6) after the dropwise addition is finished, the copolymerization is kept for 1h at the reflux temperature, and a part of xylene solution of benzoyl peroxide in the step (1) is added, and the dropwise addition is finished within 5 minutes;

7) keeping copolymerization for 1h at the reflux temperature, supplementing a part of the xylene solution of benzoyl peroxide in the step (1), and finishing dropping within 5 minutes;

8) keeping copolymerization for 1h at the reflux temperature, supplementing a part of the xylene solution of benzoyl peroxide in the step (1), and finishing dropping within 5 minutes;

9) keeping copolymerization for 2h at reflux temperature, sampling to measure viscosity and solid content, calculating conversion rate, and determining the product to be qualified when the conversion rate is more than or equal to 98% and the viscosity is 25 +/-0.5 ℃ for 8-12 seconds;

10) cooling to below 80 deg.C, filtering to fineness of less than or equal to 15 μm, and packaging.

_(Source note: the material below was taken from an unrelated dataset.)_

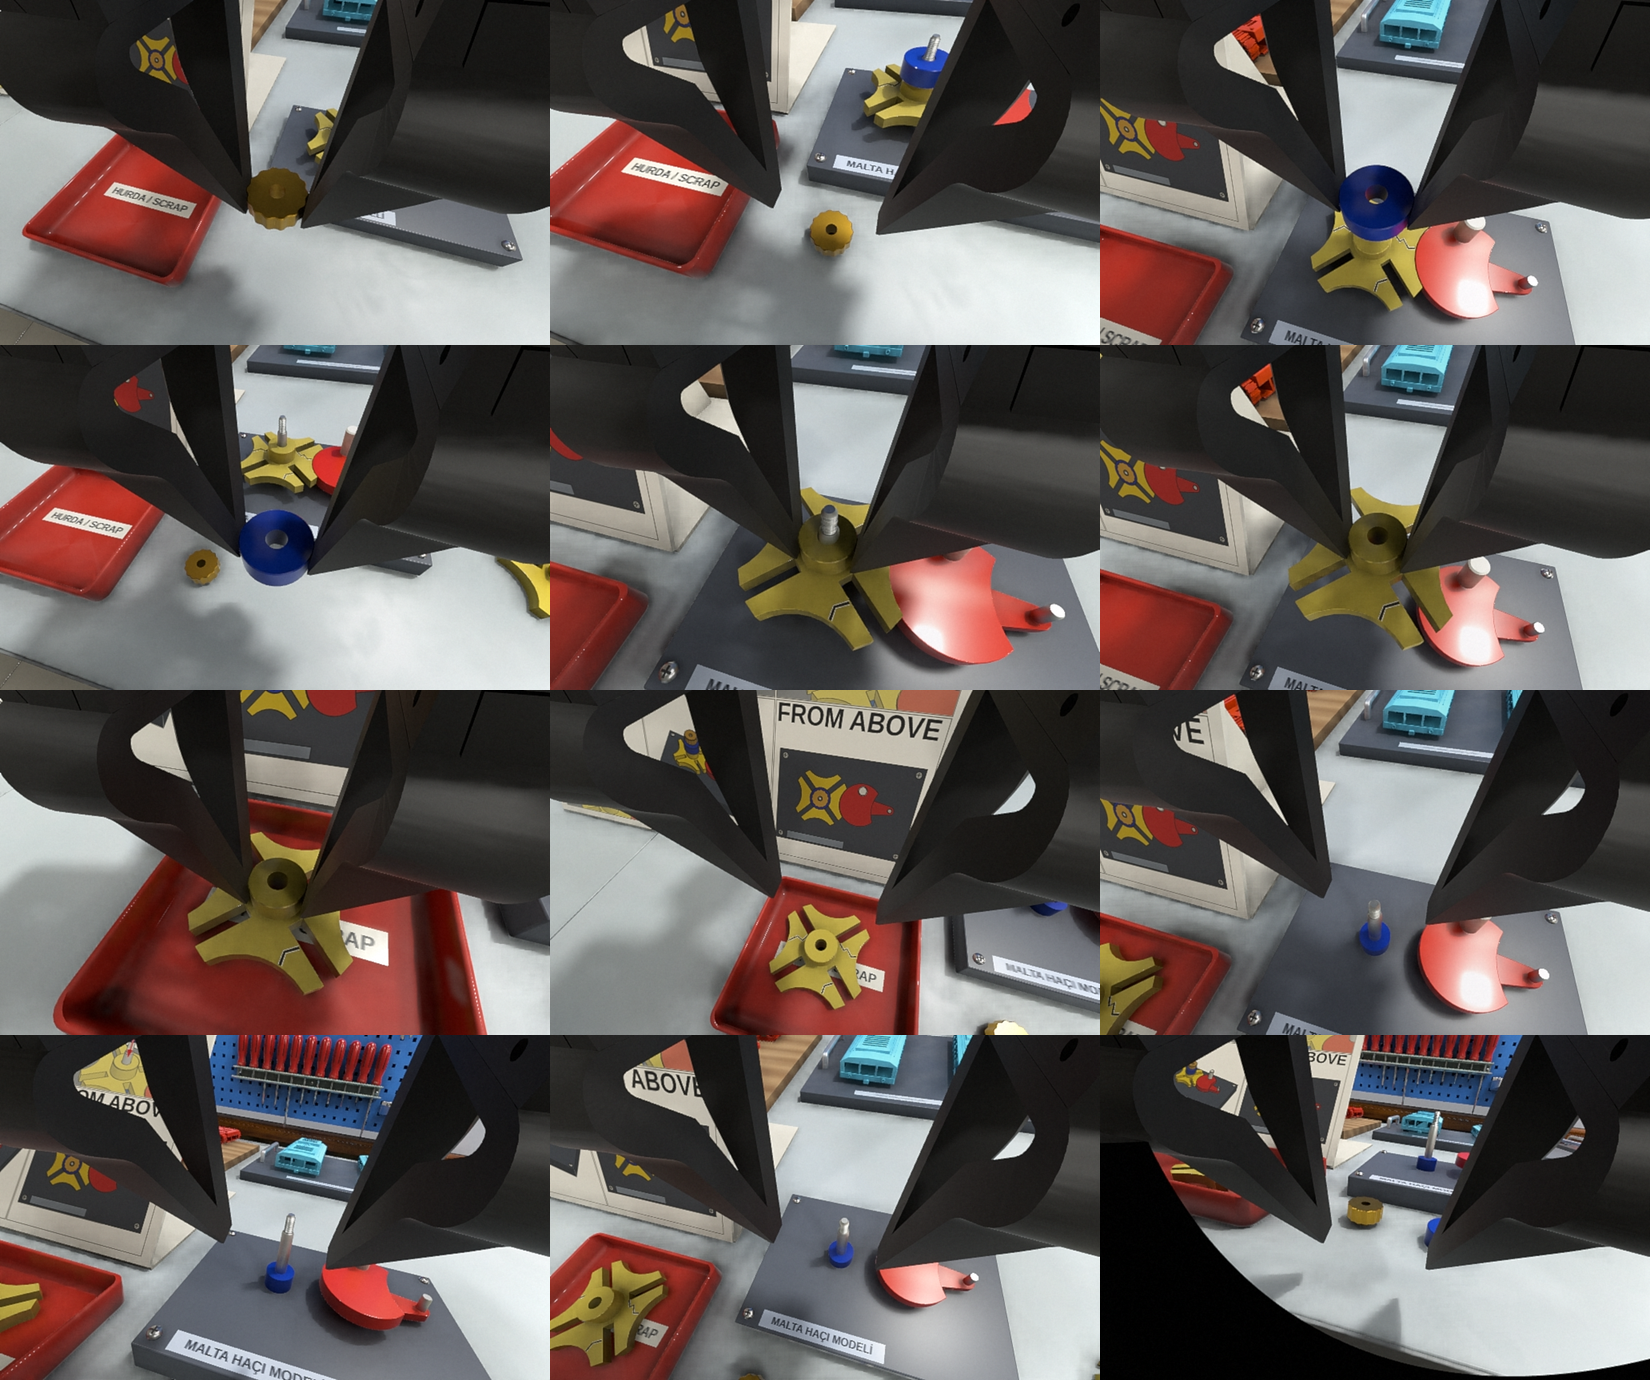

3. The acrylic flexible anticorrosion primer according to claim 1, characterized in that: the dispersant is BYK110, BYK161, DA-703-50 or KS-873N.

4. The acrylic flexible anticorrosion primer according to claim 1, characterized in that: the leveling agent is BYK300, BYK306, EFKA3777 or LHP 91.

5. The acrylic flexible anticorrosion primer according to claim 1, characterized in that: the adhesion promoter is EDL-6026F or EDL-6019B.

6. The acrylic flexible anticorrosion primer according to claim 1, characterized in that: the ultraviolet absorbent is Tinuvin 1130 or Tinuvin 5060.

7. The acrylic flexible anticorrosion primer according to claim 1, characterized in that: the diluent is prepared by mixing the following components in parts by weight: 30-50 parts of butyl acetate, 30-50 parts of dimethylbenzene, 10-20 parts of mixed dibasic acid ester and 10-20 parts of propylene glycol methyl ether acetate.

8. The preparation method of the acrylic flexible anticorrosive primer according to claim 1, characterized in that: the method comprises the following specific steps:

(1) sequentially adding flexible acrylic resin liquid, a dispersing agent, titanium dioxide, zinc yellow, talcum powder, zinc phosphate, mica powder, light calcium, bentonite and part of diluent into a stirring container according to the formula amount, stirring, grinding until the granularity is below 35 mu m, adding a flatting agent, an adhesion promoter and an ultraviolet absorbent, and adjusting the solid content of the rest diluent to be more than 55% to obtain a component A;

(2) elastic isocyanate resin liquid with the solid content of the component A and the component B being more than 90 percent is prepared by the following steps of: 15-20, respectively packaging.